ROUTIER


Le métier de routier en France à la Belle Époque (1890–1914)
À la Belle Époque, le métier de routier tel qu’on le connaît aujourd’hui n’existait pas encore dans sa forme moderne. Le transport routier était en pleine mutation, mais dominé par des moyens encore rudimentaires. Voici un aperçu de cette période fascinante :
Transport hippomobile : Les marchandises étaient principalement acheminées par des charrettes tirées par des chevaux. Ce mode de transport était lent, soumis aux aléas climatiques et à l’état souvent médiocre des routes.
Début de la motorisation : Les premiers camions à moteur apparaissent à la fin du XIXe siècle, notamment grâce à des pionniers comme Marius Berliet, qui développe des véhicules utilitaires à Lyon. Mais leur usage reste limité à des zones urbaines ou industrielles.
Croissance économique : La Belle Époque est marquée par une forte croissance industrielle, ce qui stimule les besoins en transport de marchandises. Le charbon, par exemple, voit sa production exploser, nécessitant des solutions logistiques plus efficaces
Infrastructure routière
Routes en mauvais état : Malgré les efforts de l’administration des Ponts et Chaussées, les routes françaises sont encore peu adaptées aux véhicules lourds. Les chemins sont souvent impraticables en hiver ou après la pluie.
Corvée des chemins : Jusqu’à la fin du XVIIIe siècle, les routes étaient entretenues par les paysans via la corvée. Bien que cette pratique ait disparu, l’entretien reste un défi majeur à la Belle Époque.
Pas encore des “routiers” : Le terme “routier” n’est pas encore utilisé pour désigner les conducteurs de camions. Les professionnels du transport sont plutôt des charretiers ou des voituriers.
Naissance d’une vocation : Avec l’apparition des premiers camions, le métier commence à se structurer. Les conducteurs doivent maîtriser des engins complexes, souvent capricieux, et faire preuve d’ingéniosité pour affronter les routes difficiles.
La Belle Époque est donc une période charnière : le métier de routier n’est pas encore pleinement né, mais les bases sont posées. Les innovations techniques, la croissance économique et les besoins logistiques vont bientôt faire émerger une nouvelle figure professionnelle celle du routier moderne qui prendra son essor après la Première Guerre mondiale.

Le convoi du vin volé… et retrouvé grâce à une panne
Dans les années 1910, un jeune routier nommé Gaston Delorme, originaire de Bordeaux, était chargé de transporter des barriques de vin vers Paris pour une grande exposition gastronomique. Il conduisait un Berliet CBA, un camion robuste mais capricieux, sur les routes cahoteuses du centre de la France.
Alors qu’il faisait une halte dans un petit village de l’Allier, Gaston s’absenta pour réparer une fuite d’huile. À son retour… plus de barriques ! Panique. Il interrogea les villageois, mais personne n’avait rien vu ou du moins, personne ne voulait parler.

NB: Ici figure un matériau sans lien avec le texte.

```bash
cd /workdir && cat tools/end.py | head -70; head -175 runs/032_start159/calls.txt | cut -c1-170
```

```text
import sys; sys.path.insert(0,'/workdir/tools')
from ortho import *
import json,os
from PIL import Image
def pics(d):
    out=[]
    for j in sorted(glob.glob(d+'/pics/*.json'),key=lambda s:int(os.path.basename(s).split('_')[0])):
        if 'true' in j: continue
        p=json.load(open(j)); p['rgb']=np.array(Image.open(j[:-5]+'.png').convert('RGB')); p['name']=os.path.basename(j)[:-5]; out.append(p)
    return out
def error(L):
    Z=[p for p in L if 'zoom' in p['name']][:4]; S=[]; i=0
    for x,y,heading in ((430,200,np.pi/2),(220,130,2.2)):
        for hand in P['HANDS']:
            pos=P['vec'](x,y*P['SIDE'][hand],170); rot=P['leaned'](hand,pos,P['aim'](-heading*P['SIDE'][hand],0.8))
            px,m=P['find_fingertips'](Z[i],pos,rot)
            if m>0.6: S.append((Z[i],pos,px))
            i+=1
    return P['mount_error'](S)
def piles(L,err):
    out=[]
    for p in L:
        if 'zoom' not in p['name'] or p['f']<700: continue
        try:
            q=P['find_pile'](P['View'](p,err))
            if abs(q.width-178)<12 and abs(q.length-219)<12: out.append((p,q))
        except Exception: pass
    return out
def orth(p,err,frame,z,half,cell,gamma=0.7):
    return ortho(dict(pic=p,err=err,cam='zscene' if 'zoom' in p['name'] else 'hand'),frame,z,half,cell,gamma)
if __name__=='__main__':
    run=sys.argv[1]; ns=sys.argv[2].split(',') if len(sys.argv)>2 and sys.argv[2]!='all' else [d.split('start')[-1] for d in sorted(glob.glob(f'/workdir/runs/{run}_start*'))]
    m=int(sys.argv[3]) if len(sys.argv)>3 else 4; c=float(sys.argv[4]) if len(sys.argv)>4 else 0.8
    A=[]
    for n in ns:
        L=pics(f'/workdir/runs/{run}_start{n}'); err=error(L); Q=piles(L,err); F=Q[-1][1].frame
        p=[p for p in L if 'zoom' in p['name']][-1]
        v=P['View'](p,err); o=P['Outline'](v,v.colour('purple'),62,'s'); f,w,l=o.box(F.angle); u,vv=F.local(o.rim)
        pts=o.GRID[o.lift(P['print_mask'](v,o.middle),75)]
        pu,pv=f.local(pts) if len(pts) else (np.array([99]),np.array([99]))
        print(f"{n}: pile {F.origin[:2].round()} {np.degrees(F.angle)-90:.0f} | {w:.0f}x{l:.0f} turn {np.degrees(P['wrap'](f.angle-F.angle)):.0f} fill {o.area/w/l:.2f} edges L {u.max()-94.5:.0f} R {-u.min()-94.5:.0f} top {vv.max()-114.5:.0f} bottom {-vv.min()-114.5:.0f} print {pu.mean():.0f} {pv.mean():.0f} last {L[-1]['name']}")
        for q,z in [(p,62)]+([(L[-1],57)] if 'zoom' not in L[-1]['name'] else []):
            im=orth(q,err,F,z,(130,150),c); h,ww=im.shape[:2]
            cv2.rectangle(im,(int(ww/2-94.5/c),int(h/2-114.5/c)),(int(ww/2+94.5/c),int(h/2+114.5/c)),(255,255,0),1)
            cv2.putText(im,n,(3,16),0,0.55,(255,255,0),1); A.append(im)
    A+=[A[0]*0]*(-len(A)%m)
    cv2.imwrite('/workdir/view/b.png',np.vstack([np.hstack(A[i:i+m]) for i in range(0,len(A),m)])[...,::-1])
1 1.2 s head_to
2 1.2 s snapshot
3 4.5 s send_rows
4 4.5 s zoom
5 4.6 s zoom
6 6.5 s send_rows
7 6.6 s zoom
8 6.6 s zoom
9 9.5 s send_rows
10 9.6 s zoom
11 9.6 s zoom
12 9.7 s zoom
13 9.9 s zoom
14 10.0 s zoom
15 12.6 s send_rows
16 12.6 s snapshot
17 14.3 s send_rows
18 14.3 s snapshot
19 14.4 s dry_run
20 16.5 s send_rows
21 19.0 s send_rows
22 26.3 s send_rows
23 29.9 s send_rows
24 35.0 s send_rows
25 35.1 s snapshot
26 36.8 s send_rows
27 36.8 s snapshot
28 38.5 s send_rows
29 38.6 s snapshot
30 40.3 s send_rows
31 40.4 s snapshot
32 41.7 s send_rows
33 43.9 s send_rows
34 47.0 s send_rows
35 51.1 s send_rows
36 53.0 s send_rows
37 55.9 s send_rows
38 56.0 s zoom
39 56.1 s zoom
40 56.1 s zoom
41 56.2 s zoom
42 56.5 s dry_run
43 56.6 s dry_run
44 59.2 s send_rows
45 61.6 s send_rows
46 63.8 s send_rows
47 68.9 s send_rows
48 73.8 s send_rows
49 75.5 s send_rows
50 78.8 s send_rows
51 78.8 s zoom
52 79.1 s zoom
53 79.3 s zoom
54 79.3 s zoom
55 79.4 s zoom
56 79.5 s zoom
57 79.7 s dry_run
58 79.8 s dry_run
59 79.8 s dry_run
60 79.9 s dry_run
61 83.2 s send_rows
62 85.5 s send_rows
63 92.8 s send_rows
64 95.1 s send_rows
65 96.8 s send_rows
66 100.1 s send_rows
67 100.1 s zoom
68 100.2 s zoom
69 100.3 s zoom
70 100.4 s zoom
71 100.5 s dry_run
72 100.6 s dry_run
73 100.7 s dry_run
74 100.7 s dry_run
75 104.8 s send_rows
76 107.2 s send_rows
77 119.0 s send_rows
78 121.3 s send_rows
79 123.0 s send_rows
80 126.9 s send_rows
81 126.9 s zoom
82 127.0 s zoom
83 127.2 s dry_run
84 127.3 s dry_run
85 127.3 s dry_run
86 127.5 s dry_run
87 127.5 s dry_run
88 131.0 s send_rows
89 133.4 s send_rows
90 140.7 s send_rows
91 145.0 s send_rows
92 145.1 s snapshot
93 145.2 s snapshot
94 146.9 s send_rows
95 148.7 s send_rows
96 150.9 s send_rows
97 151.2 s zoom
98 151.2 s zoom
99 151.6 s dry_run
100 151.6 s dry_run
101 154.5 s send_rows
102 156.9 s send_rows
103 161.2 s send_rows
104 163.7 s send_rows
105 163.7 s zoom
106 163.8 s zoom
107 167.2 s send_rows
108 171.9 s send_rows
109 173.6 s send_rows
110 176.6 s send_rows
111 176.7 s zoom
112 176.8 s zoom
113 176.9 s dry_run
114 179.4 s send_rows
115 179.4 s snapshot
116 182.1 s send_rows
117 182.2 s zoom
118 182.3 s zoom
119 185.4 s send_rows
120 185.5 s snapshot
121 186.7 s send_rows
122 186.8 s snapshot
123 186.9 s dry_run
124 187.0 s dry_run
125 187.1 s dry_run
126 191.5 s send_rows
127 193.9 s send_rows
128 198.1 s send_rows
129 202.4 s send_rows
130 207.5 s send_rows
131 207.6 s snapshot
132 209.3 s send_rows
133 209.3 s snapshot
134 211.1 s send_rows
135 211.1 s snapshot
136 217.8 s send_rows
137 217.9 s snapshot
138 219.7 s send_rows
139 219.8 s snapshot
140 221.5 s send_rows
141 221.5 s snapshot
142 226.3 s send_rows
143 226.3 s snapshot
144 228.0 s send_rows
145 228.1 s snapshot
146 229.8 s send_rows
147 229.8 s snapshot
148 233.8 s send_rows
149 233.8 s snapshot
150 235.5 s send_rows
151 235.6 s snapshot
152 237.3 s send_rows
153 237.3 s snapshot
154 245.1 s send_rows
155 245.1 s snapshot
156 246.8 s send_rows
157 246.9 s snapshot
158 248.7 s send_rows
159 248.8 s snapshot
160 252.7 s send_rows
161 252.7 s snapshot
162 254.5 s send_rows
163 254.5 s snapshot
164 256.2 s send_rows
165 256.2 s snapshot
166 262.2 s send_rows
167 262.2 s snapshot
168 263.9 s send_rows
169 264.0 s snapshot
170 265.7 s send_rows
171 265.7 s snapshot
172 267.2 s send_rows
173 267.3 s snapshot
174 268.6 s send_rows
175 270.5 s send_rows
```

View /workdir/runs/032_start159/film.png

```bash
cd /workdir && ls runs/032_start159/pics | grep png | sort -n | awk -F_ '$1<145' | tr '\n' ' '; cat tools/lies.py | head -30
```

Mais Gaston, malin comme un singe, se souvint d’un détail : son camion avait une particularité sonore un cliquetis métallique unique dû à une pièce mal fixée. Il se mit à l’écoute dans les ruelles… et bingo ! Il entendit le bruit caractéristique dans une grange à l’écart.
Il entra, et trouva un autre camion, volé quelques jours plus tôt, chargé de ses barriques. Les voleurs avaient tenté de transvaser le vin, mais leur propre véhicule était tombé en panne… ironie du sort. Gaston alerta la gendarmerie, récupéra son précieux chargement, et devint une légende locale.
Épilogue
Gaston fut décoré par la Chambre de Commerce de Bordeaux pour sa bravoure et son flair. On raconte qu’il reçut, en plus, une barrique rien que pour lui, qu’il partagea avec les mécanos du dépôt. Et son camion ? Il continua de faire ce bruit étrange… devenu sa signature sonore.